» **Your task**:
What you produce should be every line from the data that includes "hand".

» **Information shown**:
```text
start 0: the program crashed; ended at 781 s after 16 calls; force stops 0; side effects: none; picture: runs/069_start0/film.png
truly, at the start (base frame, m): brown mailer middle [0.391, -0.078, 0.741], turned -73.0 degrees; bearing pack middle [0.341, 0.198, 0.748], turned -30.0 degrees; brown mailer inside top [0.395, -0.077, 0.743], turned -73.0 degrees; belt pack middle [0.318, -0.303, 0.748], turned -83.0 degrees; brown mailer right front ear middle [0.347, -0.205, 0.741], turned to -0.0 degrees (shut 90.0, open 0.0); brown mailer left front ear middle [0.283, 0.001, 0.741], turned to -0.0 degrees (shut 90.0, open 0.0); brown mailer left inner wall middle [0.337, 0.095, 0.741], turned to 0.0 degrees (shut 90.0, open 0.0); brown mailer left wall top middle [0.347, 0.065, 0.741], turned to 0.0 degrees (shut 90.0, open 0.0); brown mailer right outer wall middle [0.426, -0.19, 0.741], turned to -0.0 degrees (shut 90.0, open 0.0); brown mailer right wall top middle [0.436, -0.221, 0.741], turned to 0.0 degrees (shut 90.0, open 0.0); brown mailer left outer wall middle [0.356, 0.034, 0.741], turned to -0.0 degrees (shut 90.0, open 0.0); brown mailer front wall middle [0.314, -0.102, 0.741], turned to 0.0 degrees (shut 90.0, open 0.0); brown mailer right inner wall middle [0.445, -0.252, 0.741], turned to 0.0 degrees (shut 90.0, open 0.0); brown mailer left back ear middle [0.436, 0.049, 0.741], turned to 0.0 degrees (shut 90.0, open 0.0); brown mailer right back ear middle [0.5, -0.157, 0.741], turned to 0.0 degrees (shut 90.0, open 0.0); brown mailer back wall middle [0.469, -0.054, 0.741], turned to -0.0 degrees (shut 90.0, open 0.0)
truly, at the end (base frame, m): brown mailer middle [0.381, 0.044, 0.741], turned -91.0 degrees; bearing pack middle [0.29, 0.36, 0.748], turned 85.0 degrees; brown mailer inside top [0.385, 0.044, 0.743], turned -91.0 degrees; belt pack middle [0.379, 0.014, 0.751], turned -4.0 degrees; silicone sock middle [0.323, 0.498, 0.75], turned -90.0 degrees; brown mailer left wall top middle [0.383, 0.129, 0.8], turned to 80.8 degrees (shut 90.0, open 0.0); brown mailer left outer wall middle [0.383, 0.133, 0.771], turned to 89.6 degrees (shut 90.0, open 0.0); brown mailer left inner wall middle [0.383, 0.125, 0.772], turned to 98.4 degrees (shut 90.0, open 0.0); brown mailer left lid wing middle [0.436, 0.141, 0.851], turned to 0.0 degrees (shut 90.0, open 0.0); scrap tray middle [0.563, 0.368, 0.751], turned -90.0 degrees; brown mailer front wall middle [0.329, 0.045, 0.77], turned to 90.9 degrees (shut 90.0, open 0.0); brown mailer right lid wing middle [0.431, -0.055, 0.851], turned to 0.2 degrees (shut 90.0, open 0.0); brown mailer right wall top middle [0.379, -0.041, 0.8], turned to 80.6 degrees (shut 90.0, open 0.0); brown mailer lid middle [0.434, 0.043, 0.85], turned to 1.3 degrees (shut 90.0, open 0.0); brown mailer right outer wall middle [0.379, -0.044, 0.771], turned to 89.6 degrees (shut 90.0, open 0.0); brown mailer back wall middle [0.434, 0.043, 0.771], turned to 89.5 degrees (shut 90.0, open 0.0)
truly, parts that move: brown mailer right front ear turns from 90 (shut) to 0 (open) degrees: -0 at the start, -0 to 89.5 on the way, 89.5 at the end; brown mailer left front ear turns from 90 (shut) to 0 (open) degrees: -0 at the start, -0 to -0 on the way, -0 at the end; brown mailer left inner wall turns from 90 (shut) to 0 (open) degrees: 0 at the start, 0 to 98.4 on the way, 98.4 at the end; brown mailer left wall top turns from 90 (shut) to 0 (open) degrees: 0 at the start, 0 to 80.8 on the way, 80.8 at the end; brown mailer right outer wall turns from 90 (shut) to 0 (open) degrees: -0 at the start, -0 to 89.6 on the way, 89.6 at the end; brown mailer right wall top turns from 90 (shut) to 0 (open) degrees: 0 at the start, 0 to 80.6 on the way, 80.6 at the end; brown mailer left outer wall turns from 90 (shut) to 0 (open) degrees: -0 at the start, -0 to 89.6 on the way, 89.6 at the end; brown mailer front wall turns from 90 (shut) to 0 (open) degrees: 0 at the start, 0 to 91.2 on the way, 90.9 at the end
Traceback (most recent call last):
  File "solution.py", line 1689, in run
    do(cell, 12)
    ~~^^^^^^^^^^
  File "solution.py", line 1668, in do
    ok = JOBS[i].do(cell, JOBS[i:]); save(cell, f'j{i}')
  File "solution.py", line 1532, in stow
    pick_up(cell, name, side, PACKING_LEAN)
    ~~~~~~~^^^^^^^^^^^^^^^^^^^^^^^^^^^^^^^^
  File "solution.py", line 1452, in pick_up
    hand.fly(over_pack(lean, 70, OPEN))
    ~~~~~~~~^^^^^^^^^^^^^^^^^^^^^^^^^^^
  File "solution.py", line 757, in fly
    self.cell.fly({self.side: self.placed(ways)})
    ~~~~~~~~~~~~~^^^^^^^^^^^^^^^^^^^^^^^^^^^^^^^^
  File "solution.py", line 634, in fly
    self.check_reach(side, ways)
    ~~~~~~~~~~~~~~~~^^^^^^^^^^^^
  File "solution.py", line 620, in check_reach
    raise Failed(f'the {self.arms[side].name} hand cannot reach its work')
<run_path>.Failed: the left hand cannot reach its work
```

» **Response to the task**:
    hand.fly(over_pack(lean, 70, OPEN))
    raise Failed(f'the {self.arms[side].name} hand cannot reach its work')
<run_path>.Failed: the left hand cannot reach its work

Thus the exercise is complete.